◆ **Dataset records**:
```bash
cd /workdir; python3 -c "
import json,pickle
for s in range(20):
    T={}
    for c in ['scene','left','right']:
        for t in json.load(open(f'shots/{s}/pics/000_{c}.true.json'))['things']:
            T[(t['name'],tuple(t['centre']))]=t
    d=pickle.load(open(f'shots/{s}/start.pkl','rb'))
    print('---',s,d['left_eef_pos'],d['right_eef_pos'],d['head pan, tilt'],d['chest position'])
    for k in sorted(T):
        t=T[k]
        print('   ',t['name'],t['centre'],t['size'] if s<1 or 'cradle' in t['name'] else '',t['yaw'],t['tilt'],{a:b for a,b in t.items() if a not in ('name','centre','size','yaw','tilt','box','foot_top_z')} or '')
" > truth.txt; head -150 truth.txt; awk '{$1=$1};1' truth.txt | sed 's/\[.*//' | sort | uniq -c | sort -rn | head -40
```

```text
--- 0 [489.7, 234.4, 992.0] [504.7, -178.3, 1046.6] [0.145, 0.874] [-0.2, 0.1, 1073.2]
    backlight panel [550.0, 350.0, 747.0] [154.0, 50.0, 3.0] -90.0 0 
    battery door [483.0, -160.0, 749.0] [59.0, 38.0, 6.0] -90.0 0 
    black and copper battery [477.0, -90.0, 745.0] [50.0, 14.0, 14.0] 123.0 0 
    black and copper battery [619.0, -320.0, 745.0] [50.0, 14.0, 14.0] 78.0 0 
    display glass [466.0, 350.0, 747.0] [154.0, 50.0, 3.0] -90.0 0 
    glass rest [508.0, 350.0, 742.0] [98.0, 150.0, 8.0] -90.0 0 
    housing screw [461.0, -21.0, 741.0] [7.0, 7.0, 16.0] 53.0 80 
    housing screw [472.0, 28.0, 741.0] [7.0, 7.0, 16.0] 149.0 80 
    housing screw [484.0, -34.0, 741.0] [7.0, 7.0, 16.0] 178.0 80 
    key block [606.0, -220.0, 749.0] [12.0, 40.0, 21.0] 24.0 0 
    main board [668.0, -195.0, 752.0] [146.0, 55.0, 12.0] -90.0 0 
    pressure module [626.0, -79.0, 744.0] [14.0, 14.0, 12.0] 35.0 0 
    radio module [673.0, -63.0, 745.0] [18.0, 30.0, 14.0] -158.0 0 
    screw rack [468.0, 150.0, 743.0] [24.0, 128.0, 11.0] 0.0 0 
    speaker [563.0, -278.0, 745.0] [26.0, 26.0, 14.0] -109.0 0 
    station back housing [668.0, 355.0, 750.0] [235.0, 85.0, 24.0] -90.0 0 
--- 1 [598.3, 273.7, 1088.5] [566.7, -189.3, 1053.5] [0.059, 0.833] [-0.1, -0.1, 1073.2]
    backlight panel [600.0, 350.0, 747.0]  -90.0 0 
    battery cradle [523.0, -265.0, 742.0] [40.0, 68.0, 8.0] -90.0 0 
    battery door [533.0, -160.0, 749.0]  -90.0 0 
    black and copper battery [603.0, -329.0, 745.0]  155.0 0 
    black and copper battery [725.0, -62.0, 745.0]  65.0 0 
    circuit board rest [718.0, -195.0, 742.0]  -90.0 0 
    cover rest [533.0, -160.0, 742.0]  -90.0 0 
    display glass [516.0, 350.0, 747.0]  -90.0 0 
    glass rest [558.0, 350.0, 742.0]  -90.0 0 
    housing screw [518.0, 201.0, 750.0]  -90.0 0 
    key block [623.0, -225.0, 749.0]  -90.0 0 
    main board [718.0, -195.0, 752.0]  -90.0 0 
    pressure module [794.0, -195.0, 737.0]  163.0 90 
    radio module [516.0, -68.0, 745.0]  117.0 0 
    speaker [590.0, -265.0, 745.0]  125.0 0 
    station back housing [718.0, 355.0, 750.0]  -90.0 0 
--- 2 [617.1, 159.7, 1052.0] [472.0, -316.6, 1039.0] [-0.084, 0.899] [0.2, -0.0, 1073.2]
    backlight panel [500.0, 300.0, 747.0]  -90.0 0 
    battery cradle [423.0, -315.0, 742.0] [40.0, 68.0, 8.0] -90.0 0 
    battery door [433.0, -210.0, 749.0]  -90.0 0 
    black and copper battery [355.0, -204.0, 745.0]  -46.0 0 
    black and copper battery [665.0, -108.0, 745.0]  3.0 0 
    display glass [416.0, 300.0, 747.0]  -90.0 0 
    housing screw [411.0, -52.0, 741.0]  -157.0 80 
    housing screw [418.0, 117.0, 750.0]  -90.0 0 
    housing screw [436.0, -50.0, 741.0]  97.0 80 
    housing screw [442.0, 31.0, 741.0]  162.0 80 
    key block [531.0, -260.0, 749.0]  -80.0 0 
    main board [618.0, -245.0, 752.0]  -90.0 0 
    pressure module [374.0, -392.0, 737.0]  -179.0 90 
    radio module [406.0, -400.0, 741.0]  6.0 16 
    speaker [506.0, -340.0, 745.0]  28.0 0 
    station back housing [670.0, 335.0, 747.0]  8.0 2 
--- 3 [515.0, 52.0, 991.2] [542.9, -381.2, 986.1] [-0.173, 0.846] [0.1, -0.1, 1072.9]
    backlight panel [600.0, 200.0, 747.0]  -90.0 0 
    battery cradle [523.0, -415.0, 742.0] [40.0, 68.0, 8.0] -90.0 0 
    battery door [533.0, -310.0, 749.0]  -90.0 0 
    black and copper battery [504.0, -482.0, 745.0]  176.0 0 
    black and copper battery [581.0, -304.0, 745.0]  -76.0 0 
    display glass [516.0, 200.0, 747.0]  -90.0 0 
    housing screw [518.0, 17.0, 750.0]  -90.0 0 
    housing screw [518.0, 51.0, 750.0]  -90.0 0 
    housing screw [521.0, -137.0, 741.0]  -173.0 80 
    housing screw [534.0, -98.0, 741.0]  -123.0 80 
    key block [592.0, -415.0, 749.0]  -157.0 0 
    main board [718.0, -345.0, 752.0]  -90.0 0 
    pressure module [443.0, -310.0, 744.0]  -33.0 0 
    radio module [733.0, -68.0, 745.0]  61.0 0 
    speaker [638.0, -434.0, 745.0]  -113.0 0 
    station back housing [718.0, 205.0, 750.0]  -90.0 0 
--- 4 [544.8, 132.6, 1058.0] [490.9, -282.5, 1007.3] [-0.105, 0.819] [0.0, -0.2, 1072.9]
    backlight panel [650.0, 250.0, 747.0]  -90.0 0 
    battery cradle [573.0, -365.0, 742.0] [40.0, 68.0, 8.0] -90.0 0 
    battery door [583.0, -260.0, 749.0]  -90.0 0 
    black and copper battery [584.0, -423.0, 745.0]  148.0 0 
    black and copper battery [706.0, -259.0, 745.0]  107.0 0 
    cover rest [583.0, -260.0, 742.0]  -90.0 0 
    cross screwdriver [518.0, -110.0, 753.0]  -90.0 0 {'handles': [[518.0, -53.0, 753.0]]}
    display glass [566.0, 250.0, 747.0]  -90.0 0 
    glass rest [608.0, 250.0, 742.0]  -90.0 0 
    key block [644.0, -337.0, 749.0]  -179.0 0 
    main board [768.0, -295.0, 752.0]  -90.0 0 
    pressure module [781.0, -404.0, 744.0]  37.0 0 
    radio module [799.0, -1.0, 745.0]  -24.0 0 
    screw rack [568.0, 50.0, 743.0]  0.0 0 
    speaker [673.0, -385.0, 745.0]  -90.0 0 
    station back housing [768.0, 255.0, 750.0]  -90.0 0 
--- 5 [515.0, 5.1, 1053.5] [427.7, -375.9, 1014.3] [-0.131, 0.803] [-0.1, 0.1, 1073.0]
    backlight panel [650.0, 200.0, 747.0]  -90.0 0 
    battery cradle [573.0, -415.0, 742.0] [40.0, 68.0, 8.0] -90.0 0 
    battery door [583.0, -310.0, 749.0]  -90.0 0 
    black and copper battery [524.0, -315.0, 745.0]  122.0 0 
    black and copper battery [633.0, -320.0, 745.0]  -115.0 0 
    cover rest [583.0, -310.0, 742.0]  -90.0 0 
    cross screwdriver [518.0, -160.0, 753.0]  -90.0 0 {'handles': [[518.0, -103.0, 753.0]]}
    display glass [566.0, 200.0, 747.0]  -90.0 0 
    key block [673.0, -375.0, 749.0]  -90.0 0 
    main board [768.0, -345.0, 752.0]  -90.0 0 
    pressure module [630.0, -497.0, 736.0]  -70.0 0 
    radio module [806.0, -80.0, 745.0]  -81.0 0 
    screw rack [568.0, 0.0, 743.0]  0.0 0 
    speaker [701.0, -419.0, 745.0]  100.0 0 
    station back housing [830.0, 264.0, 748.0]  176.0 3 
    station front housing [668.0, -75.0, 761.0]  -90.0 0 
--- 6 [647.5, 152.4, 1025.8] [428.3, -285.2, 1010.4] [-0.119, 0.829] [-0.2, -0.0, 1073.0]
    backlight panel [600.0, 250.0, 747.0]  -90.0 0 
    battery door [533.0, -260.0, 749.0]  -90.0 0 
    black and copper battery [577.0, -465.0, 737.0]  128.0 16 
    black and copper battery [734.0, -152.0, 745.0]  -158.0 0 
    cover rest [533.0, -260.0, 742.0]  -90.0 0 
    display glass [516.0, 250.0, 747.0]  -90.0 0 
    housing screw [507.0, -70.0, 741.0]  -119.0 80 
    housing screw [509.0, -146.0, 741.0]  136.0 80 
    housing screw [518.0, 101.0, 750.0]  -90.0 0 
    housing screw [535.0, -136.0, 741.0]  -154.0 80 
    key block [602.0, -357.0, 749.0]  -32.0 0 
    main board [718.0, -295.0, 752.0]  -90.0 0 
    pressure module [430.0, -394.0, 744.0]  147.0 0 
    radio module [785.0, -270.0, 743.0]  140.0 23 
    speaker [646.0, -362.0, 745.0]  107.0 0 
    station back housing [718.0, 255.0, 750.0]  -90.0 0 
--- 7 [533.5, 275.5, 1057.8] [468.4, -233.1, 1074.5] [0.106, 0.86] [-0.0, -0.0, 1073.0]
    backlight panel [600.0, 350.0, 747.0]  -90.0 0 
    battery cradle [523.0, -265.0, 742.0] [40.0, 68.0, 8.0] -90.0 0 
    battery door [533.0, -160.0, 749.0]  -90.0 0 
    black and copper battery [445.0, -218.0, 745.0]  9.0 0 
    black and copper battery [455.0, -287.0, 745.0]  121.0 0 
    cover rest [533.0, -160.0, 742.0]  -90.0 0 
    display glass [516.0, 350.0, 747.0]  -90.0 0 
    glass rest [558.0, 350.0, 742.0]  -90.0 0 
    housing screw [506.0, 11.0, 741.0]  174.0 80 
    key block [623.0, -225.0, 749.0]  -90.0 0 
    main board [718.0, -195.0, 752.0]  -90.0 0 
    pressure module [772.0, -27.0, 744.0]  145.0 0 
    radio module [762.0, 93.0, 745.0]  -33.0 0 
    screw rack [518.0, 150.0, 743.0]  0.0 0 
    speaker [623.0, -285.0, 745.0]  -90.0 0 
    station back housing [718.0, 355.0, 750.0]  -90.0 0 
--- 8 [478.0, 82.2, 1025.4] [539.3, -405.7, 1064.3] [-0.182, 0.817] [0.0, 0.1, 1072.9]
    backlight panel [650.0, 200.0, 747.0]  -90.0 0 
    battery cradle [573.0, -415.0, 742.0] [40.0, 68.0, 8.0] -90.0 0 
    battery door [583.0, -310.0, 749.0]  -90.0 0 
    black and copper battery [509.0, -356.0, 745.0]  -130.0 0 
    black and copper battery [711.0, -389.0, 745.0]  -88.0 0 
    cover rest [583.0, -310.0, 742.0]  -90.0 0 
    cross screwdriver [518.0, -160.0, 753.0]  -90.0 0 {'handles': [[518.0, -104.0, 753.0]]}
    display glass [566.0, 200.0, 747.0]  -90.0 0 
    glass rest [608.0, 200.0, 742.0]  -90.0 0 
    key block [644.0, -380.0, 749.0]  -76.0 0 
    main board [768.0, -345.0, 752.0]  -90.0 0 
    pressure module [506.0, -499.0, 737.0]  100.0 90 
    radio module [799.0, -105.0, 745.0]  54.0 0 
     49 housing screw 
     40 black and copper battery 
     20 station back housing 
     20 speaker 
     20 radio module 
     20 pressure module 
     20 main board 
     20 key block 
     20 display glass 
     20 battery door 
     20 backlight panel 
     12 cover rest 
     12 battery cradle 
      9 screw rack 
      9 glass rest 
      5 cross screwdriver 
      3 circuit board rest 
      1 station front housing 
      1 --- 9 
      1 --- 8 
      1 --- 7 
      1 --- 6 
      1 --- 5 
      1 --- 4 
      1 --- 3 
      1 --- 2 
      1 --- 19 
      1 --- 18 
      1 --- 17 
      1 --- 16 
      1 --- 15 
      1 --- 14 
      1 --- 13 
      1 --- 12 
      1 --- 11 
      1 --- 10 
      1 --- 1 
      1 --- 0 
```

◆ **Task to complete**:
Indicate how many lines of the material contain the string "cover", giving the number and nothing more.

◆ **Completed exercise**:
7